El declive de un hombre bueno

En los últimos días su cuartel había estado más ajetreado que de costumbre. En el pueblo había recalado la comitiva que acompañaba a un alto cargo de las milicias, que volvía a la capital tras un tiempo de presencia en La Costa Azul. Uno de esos tipos pomposos y arrogantes que últimamente veía proliferar demasiado entre los mandos del ejército, de esos que más que aportar honra a las filas y cumplir su cometido de servir al pueblo aprovechan su posición para colocarse por encima de los demás. Así que, en lo posible, había preferido ausentarse y sólo permanecer en las cercanías de edificio si no tenía otra opción.
Aquella noche, cuando volvía a pernoctar tras una jornada especialmente larga, se encontró con una desagradable sorpresa.
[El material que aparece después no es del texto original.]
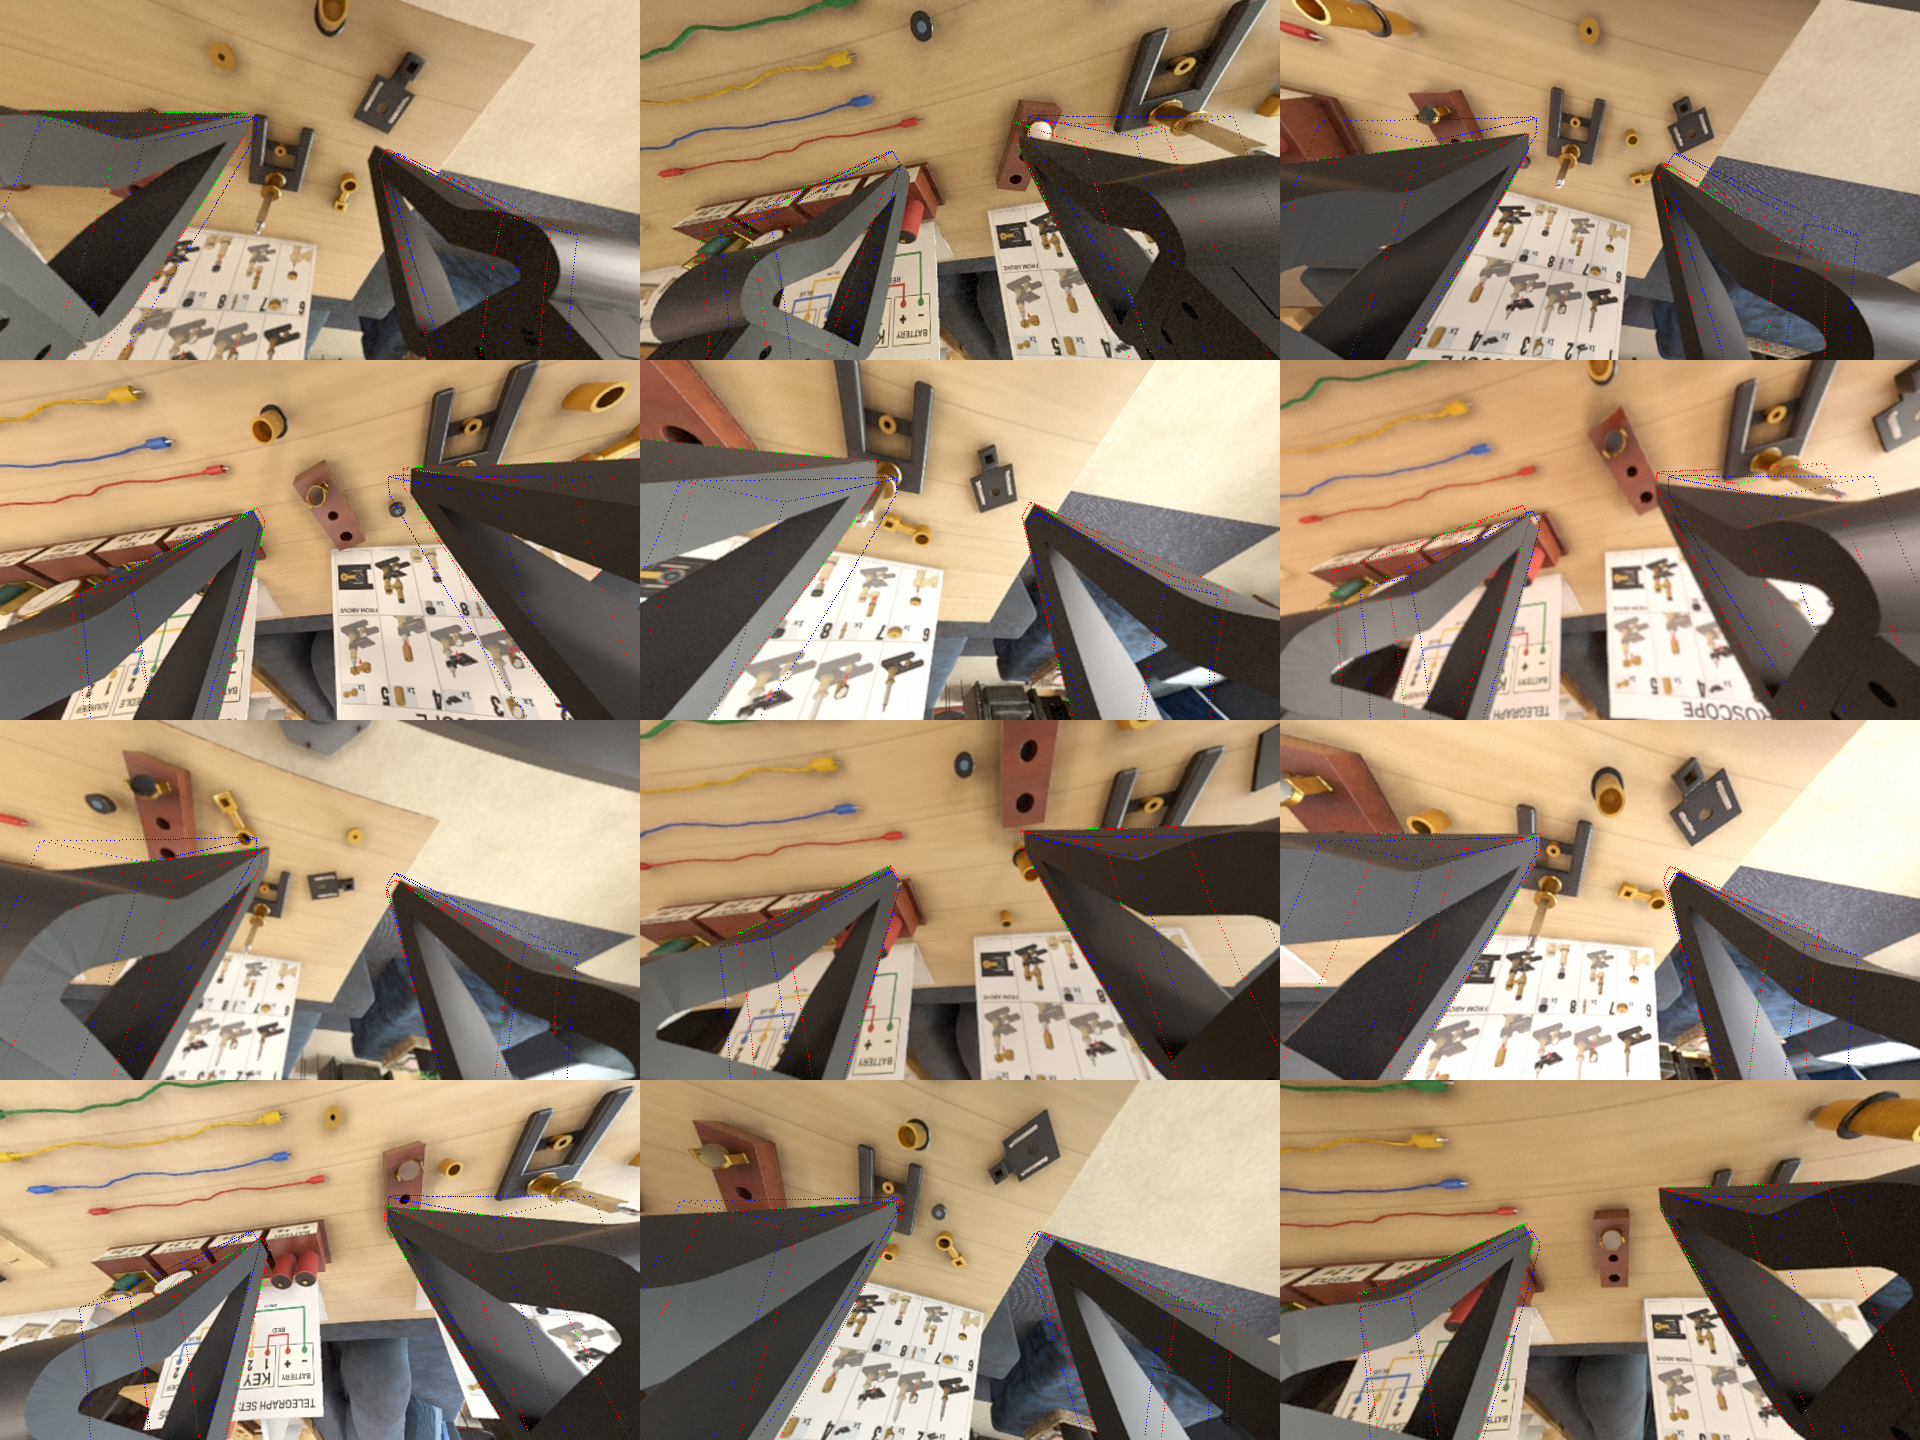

O, más bien, fue consciente de ella, ya que a varias manzanas era notorio el jaleo que había en su otrora tranquilo lugar de descanso.
Mudó su expresión en hastío a medida que se acercaba, intuyendo que la noche iba a ser aún más larga que el día. Por suerte, sus huéspedes habían anunciado su marcha para la mañana siguiente, sin duda aquella era su fiesta de despedida particular.
Sin embargo pronto olvidó tales banalidades, alarmado por un asunto de una índole más preocupante: cuando había enfilado la calle principal y apenas le restaba media centena de metros para su destino vio salir del cuartel despavorida a una joven a la que conocía muy bien e, instantes después, a varios festejantes bastante airados.
La muchacha era la joven konomi a la que se había empeñado en proteger a pesar de las quejas de sus hombres y el rechazo de medio pueblo. A sus perseguidores no los reconoció a primera vista, salvo a uno de ellos. Era el general; el asunto pintaba mal.
A pesar de que se pusieron en marcha con rapidez no tardó mucho en darles caza, se notaba por su caminar errático que estaban perjudicados por la bebida. Otra cosa iba a ser hacerles cambiar de rumbo.
—¿Qué está ocurriendo? —les interpeló en cuanto pudo rodearlos y cortarles el paso.
—¡Aparta estúpido! —fue el insulto que obtuvo por toda respuesta.
A continuación intentó apartarlo de un empellón, pero él se mantuvo firme y de no ser porque los otros lo agarraron habría dado con sus huesos en el suelo.
—¿Se puede saber qué haces, imbécil? —escupió enrojecido cuando se hubo recompuesto.
—Mi labor, señor —respondió con serenidad—. Es mi responsabilidad mantener el orden en este pueblo, y en vuestro estado ni vos ni vuestros acompañantes deberíais correr por las calles.
Durante unos momentos el desconcierto fue capaz de desplazar a la cólera en aquellas facciones turbadas por el alcohol. Sabía que estaba asumiendo un riesgo demasiado grande, que por mucho menos otros habían recibido un fuerte castigo; aunque duró sólo unos segundos, demasiado poco para que fuese capaz de medir las consecuencias de sus actos.
La reacción sobrevino demasiado rápido, más de lo que hubiese podido aventurar visto el estado en el que se encontraba su contrario.
—Ni se te ocurra volver a interponerte en mi camino —le espetó apretando contra su pecho un cuchillo que había extraído del cinto, todo resto de ebriedad borrado de sus ojos—. O lo pagarás.